Un échec surtout organisationnel, pas financier
Moins de 30 % des PME familiales marocaines parviennent à la troisième génération. Ce chiffre, cité par Mostafa Mounasser dans une tribune analysant plus de deux décennies d'expérience entrepreneuriale, dessine un tableau clair : la transmission échoue rarement pour des motifs économiques. C'est surtout l'absence de structures, de processus et de délégation stabilisés qui fragilise la pérennité des entreprises familiales.
Le constat rompt avec l'idée reçue selon laquelle l'insuccès des transmissions s'expliquerait principalement par des ruptures de marché ou un manque de capitaux. À l'inverse, les entreprises prospères mais trop centrées sur leur fondateur voient leur valeur opérationnelle enfermée dans une seule personne.
« La transmission échoue rarement pour des raisons financières ou commerciales. Elle échoue parce que personne n’a construit le système qui permettrait à l’entreprise de survivre sans son fondateur »
Le fondateur : atout puis talon d'Achille
Lorsque l'entreprise est « construite autour d'une personne », le dirigeant cumule connaissances clients, arbitrages, gestion des conflits et décisions stratégiques. Ce modèle fonctionne souvent très bien tant que le fondateur est présent, mais il ne laisse pas de place à l'appropriation par des successeurs ni à l'instauration de processus reproductibles.
- Concentration du savoir et des prises de décision.

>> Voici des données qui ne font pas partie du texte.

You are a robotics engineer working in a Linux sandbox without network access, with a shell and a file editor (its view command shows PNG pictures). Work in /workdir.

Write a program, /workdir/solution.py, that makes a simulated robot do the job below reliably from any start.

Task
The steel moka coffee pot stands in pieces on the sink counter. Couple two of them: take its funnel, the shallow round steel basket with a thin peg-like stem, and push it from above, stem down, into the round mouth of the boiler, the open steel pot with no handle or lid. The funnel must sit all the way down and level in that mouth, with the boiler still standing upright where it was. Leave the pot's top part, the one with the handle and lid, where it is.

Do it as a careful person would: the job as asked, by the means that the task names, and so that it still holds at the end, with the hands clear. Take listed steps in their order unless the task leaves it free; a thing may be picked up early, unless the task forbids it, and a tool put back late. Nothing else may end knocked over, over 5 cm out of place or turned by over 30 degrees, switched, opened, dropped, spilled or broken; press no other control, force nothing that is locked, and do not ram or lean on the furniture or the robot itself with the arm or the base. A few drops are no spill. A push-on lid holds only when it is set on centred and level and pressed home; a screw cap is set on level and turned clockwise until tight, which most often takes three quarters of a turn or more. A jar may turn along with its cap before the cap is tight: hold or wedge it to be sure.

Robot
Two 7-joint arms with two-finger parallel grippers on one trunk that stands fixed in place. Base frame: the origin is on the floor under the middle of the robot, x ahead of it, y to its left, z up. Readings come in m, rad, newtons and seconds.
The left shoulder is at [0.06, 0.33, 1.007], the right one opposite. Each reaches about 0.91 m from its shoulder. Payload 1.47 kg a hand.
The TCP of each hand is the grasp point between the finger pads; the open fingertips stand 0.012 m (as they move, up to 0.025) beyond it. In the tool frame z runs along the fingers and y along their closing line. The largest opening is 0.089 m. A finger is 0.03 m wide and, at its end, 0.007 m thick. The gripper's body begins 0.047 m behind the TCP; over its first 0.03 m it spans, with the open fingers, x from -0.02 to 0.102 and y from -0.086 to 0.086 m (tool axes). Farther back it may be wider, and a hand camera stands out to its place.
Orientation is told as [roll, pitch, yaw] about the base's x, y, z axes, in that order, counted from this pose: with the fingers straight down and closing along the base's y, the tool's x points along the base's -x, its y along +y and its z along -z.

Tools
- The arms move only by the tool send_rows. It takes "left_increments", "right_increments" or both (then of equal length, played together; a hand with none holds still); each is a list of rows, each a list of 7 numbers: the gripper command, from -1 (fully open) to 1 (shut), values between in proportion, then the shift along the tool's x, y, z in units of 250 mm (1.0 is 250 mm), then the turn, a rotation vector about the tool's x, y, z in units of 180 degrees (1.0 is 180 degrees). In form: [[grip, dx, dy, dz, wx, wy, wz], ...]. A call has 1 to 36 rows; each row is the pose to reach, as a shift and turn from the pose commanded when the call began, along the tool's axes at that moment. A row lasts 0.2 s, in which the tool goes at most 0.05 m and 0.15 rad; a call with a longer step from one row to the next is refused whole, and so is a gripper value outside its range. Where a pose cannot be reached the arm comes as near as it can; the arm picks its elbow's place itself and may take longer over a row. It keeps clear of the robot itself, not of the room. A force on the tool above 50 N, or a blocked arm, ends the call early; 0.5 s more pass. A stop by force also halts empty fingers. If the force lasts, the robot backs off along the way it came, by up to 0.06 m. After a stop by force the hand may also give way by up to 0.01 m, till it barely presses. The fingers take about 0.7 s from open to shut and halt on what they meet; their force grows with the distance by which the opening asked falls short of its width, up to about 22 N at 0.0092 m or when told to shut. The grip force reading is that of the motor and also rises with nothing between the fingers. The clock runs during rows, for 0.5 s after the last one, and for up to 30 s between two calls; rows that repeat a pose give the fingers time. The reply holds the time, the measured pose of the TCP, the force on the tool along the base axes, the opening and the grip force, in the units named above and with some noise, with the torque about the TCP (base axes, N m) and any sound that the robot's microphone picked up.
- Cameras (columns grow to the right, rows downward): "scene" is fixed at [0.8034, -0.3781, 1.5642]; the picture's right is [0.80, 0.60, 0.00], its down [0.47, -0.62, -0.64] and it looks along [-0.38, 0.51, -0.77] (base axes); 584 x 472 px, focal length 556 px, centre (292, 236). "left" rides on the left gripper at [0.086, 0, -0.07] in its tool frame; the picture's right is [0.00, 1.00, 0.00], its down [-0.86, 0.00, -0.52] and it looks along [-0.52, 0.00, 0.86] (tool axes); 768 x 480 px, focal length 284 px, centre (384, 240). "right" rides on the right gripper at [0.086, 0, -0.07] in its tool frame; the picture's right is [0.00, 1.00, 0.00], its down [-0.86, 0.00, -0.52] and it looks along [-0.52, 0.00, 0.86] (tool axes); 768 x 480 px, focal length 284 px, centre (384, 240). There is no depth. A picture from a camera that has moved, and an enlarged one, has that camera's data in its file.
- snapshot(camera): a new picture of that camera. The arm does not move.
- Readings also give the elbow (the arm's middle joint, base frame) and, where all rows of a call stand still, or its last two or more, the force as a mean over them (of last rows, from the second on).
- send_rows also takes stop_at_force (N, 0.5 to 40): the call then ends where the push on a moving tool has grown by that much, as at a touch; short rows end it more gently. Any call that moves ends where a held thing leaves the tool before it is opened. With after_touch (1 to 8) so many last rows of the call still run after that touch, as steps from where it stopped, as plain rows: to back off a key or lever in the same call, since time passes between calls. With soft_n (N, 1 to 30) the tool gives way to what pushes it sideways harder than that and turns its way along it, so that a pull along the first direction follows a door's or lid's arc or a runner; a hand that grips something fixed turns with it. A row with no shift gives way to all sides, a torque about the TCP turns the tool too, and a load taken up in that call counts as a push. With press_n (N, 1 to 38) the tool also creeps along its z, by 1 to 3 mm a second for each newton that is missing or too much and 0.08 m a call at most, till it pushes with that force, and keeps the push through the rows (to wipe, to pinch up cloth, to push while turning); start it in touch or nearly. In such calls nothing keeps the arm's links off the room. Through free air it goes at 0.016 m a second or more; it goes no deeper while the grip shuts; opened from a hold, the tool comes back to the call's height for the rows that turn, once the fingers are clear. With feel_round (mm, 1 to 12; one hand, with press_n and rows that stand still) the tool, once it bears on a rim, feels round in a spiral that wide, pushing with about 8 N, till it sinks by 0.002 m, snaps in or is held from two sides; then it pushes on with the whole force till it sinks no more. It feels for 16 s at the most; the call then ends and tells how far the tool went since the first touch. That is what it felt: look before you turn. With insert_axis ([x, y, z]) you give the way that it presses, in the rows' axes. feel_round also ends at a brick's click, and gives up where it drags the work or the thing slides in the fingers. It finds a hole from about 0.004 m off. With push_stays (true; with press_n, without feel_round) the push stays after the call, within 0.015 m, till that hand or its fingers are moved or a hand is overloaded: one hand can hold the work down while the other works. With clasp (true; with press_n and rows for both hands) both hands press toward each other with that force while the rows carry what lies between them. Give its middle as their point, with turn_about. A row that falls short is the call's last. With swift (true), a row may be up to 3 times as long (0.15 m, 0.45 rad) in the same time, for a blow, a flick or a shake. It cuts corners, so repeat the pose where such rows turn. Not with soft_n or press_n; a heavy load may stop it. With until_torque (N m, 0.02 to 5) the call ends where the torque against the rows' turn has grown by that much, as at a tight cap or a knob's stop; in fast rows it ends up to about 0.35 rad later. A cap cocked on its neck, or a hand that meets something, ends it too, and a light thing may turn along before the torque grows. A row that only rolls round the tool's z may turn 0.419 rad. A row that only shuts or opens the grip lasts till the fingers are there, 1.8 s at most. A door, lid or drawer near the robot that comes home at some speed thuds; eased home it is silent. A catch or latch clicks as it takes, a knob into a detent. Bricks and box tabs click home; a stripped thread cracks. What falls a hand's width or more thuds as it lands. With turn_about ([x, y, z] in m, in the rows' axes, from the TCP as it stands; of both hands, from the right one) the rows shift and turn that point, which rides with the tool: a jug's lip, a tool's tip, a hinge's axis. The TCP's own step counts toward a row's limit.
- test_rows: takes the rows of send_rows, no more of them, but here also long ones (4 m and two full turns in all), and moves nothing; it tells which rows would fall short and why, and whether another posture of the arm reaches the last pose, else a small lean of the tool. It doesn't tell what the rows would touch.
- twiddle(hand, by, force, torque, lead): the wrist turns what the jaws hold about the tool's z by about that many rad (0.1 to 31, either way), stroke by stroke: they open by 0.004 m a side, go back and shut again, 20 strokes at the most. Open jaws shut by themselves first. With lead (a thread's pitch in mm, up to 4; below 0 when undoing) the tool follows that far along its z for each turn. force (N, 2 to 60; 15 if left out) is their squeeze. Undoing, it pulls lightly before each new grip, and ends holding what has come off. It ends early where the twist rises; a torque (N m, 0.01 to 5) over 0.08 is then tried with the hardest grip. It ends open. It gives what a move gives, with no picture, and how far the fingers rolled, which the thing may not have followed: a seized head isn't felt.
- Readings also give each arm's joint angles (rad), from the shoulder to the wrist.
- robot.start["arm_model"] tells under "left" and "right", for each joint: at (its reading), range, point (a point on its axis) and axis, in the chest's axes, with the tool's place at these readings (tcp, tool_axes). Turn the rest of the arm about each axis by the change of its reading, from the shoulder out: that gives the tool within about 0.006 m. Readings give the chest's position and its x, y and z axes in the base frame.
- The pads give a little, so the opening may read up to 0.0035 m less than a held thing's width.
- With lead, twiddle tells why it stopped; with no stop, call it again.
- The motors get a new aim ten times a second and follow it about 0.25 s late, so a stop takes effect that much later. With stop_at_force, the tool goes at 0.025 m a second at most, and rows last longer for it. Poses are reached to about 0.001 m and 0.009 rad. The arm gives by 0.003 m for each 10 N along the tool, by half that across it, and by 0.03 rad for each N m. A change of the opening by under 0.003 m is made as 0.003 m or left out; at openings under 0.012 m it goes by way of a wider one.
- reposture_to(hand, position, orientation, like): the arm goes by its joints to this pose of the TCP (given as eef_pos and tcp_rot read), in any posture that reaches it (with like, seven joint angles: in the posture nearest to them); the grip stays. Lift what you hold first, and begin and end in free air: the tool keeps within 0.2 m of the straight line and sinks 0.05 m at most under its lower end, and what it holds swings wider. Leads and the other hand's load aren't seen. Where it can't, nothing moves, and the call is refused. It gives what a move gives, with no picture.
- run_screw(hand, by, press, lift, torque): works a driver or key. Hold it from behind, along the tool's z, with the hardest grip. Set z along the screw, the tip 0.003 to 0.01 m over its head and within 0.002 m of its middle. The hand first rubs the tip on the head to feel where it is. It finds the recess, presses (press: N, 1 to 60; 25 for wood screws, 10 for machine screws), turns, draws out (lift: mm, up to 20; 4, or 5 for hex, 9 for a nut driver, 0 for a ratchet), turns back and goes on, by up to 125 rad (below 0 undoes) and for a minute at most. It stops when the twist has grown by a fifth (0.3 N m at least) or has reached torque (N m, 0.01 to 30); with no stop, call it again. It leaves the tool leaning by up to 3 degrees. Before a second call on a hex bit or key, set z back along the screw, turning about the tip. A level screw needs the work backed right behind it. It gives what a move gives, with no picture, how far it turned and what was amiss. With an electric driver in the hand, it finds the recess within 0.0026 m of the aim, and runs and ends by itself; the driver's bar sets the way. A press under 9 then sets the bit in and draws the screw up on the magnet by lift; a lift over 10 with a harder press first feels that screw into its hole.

- Absence de formalisation des processus et des responsabilités.
- Confusion entre autorité personnelle et légitimité institutionnelle.
Conséquences pour les salariés et le marché
Pour les salariés, cette configuration crée une dépendance vis-à-vis du fondateur : perspectives de carrière limitées, fragilité du poste en cas de changement de direction, et raréfaction des pratiques managériales standardisées. Pour les clients et partenaires, l'entreprise devient parfois synonyme d'une relation personnelle plus que d'une marque institutionnelle, compliquant la fidélisation si la personne-clé disparaît.
Quelques leviers évoqués
Sans prétendre remplacer un plan de transmission complet, la tribune met en avant des pistes concrètes observées sur le terrain :
- Formaliser les processus clés et documenter le savoir-client.
- Déléguer progressivement des responsabilités opérationnelles et décisionnelles.
- Construire des instances de gouvernance (conseil, comités) distinctes de la famille dirigeante.
Tableau : point de départ chiffré
| Indicateur | Valeur citée |
|---|---|
| Taux de PME familiales atteignant la 3e génération | < 30 % |
Ce diagnostic, issu d'observations extensives au Maroc et dans la région, invite les dirigeants et les conseillers à déplacer le débat : passer d'une logique d'urgence financière à une politique proactive de gouvernance et de transmission. Pour les acteurs économiques français impliqués au Maghreb ou en lien avec des groupes familiaux, l'enjeu est identique : anticiper la sortie du fondateur en structurant l'entreprise autour de mécanismes durables plutôt que d'« hommes providentiels ».
La réussite d'une transmission ne se limite pas à la transmission d'actions : elle impose la transmission des processus, des postes de responsabilité et de la légitimité institutionnelle. Sans cela, les chiffres resteront semblables et la majorité des PME familiales ne verra pas la troisième génération se mettre au travail.